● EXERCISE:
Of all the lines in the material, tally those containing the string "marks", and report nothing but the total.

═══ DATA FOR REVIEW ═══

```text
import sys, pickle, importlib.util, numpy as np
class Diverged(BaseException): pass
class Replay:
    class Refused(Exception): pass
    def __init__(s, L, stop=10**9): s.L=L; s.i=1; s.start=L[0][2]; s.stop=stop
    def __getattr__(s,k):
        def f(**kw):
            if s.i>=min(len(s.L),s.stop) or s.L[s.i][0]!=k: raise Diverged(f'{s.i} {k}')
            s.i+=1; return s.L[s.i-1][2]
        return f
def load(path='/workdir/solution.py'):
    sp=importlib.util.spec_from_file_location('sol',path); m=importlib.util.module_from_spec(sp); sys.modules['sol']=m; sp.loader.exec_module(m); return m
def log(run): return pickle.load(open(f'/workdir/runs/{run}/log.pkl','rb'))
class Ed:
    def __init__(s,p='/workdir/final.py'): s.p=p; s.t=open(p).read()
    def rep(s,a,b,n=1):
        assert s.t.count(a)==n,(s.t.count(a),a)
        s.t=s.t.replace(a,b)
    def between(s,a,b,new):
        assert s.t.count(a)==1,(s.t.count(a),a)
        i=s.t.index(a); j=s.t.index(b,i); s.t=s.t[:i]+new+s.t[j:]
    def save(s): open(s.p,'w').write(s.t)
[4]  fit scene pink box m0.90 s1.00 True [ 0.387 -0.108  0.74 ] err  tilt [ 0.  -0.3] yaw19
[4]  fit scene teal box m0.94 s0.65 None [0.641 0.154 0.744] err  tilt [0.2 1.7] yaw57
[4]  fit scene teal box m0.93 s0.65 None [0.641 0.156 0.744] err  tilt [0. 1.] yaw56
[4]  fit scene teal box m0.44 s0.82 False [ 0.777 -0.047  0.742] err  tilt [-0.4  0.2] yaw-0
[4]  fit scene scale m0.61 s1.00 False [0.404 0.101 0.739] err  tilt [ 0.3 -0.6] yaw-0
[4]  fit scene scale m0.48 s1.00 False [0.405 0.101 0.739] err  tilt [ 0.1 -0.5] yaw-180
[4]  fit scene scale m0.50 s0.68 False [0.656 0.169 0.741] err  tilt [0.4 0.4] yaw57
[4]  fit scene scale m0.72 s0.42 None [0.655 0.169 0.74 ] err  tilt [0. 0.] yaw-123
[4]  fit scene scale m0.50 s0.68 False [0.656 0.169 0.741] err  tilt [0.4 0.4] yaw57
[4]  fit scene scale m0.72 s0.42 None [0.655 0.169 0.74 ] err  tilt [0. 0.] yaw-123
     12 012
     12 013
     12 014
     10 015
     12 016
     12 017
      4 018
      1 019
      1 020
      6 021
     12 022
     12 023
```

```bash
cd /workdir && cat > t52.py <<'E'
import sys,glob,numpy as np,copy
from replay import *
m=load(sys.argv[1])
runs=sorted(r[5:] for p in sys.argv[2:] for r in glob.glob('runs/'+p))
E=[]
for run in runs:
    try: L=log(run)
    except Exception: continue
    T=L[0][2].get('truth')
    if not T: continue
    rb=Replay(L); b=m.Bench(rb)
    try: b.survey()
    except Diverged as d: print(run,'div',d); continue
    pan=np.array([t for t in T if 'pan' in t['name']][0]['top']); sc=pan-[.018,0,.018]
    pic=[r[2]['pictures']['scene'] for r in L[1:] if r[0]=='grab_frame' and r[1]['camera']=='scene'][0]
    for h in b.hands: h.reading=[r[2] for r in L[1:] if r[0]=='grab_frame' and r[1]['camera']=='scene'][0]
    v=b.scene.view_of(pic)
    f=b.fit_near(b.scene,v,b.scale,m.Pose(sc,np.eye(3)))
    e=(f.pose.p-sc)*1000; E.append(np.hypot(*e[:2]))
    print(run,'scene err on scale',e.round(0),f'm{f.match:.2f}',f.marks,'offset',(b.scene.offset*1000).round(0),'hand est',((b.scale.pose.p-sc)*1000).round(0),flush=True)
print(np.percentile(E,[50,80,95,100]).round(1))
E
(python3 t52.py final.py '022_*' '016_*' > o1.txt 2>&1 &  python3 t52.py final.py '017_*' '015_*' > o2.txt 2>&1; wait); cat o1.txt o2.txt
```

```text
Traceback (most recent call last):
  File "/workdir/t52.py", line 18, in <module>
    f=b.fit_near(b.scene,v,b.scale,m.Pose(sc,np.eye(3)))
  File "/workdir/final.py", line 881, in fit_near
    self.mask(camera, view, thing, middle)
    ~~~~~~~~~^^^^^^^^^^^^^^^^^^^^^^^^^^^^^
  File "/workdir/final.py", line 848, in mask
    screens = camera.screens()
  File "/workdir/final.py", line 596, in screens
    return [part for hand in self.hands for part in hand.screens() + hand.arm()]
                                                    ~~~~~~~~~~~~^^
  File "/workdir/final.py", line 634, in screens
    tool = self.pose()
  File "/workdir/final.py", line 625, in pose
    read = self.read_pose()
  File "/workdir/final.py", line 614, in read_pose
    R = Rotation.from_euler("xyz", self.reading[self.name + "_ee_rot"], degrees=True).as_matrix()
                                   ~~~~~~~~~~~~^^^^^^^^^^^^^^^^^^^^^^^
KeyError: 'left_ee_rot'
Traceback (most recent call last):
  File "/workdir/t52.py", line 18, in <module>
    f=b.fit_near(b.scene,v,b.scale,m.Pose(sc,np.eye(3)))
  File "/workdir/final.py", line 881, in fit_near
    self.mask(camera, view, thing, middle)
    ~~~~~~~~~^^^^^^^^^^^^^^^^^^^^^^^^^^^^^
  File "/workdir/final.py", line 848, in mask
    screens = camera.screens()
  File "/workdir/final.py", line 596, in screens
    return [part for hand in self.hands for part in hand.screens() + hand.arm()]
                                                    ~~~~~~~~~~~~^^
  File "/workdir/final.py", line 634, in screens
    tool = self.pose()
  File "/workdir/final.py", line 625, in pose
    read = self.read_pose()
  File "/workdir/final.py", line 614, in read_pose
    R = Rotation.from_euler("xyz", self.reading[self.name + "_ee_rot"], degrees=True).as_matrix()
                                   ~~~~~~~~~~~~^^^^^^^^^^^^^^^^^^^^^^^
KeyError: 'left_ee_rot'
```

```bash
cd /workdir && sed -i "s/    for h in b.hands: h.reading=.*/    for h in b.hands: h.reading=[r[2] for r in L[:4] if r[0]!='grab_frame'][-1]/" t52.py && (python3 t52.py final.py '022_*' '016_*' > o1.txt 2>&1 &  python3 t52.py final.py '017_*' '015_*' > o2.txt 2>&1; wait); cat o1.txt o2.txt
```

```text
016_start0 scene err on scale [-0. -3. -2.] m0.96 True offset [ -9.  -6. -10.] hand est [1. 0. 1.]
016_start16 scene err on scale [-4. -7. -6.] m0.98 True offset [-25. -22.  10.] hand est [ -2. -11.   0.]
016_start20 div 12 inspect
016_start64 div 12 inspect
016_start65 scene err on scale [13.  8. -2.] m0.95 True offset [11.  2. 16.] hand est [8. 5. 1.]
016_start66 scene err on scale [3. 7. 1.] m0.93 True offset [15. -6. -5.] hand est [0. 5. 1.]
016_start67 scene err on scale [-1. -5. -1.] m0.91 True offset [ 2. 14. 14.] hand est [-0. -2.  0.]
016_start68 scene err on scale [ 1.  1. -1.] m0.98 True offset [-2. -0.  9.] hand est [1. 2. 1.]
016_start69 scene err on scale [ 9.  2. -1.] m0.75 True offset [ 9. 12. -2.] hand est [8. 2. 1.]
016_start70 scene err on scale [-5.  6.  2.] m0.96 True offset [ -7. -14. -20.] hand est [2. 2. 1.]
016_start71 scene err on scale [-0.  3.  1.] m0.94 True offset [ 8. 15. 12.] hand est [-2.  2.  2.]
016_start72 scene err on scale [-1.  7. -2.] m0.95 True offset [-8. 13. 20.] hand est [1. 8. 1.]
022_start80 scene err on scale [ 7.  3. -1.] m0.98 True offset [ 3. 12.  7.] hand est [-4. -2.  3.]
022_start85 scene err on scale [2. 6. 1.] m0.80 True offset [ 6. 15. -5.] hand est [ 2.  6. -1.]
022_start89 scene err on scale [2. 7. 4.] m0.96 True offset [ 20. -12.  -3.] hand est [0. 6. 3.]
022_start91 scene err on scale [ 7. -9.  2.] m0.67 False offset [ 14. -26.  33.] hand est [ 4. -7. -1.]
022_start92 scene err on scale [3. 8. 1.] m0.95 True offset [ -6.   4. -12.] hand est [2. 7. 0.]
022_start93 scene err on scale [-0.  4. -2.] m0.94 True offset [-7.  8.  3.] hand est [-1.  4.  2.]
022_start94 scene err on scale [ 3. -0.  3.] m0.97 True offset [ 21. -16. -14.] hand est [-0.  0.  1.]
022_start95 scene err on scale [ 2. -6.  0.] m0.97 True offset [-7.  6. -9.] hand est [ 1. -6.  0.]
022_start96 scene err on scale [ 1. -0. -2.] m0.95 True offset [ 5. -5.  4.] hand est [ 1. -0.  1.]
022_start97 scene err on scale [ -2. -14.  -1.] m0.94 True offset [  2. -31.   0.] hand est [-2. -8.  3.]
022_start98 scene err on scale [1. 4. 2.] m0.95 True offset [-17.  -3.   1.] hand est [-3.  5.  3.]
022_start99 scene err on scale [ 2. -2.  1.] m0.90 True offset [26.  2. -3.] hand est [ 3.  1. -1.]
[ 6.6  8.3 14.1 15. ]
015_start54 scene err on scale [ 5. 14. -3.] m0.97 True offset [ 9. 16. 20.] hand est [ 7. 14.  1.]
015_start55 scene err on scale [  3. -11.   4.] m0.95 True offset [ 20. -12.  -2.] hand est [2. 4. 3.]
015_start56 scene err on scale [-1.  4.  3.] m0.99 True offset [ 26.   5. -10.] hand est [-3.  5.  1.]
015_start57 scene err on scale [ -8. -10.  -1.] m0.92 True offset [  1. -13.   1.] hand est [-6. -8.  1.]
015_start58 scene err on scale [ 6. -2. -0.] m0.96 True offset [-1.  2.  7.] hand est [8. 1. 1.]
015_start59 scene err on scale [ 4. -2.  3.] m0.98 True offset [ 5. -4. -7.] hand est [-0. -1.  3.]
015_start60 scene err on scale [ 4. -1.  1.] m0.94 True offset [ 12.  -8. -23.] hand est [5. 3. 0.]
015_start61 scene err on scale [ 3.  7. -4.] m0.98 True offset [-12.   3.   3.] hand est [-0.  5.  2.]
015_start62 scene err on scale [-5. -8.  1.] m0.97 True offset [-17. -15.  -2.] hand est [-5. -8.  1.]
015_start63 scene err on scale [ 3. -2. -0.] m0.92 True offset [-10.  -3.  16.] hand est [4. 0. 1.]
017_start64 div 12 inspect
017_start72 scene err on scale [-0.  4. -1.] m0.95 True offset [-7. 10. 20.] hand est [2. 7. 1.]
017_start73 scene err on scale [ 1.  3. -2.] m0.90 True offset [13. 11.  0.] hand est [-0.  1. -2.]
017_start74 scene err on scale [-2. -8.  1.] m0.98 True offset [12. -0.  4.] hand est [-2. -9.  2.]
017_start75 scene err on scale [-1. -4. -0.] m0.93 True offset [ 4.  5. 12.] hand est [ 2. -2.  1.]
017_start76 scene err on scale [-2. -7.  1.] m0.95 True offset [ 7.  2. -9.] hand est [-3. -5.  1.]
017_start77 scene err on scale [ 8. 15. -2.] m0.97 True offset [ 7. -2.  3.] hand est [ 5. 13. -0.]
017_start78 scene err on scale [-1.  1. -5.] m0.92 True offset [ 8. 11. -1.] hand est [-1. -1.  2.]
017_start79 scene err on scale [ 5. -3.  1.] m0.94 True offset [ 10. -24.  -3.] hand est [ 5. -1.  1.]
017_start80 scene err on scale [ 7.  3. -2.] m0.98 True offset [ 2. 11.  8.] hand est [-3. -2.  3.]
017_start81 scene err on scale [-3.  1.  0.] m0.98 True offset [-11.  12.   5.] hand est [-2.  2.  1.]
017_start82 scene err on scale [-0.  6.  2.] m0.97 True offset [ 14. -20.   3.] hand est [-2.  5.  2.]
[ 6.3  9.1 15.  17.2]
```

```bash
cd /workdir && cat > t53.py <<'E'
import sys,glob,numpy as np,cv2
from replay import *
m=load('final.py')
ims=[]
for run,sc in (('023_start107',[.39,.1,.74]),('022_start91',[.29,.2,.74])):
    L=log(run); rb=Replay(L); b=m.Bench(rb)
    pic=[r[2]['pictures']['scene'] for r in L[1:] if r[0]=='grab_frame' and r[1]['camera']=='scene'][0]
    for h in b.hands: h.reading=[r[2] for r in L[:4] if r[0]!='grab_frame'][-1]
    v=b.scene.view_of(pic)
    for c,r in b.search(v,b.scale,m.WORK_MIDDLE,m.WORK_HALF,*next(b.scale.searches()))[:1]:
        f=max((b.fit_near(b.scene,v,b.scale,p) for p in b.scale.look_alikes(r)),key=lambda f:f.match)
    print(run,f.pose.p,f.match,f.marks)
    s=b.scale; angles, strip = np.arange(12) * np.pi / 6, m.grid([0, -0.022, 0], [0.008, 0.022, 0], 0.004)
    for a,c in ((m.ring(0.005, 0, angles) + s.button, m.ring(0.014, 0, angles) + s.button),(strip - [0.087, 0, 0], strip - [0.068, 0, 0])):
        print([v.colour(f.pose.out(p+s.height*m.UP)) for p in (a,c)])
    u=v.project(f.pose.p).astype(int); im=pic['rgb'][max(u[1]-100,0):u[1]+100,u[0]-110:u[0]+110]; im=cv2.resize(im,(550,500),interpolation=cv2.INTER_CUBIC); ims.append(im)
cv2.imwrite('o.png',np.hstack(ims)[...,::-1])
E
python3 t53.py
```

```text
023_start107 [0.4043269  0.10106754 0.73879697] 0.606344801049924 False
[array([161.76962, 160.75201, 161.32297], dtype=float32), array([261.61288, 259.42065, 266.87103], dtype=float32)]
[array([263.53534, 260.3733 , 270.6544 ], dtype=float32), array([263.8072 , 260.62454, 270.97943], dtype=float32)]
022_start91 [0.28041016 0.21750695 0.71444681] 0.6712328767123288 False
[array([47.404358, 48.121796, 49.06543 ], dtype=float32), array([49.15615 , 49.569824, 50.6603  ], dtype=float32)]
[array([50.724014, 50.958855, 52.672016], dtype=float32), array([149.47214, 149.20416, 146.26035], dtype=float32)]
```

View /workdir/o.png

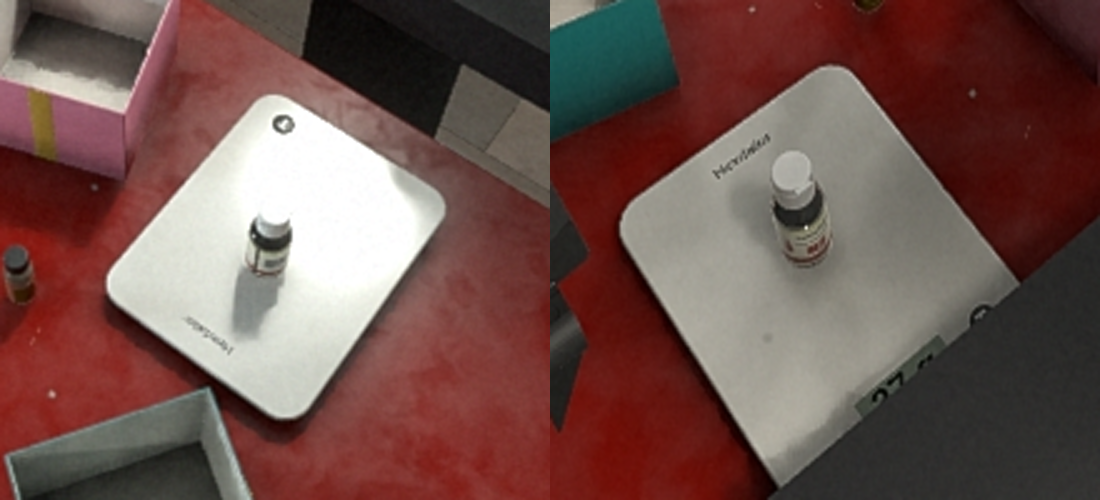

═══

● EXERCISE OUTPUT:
2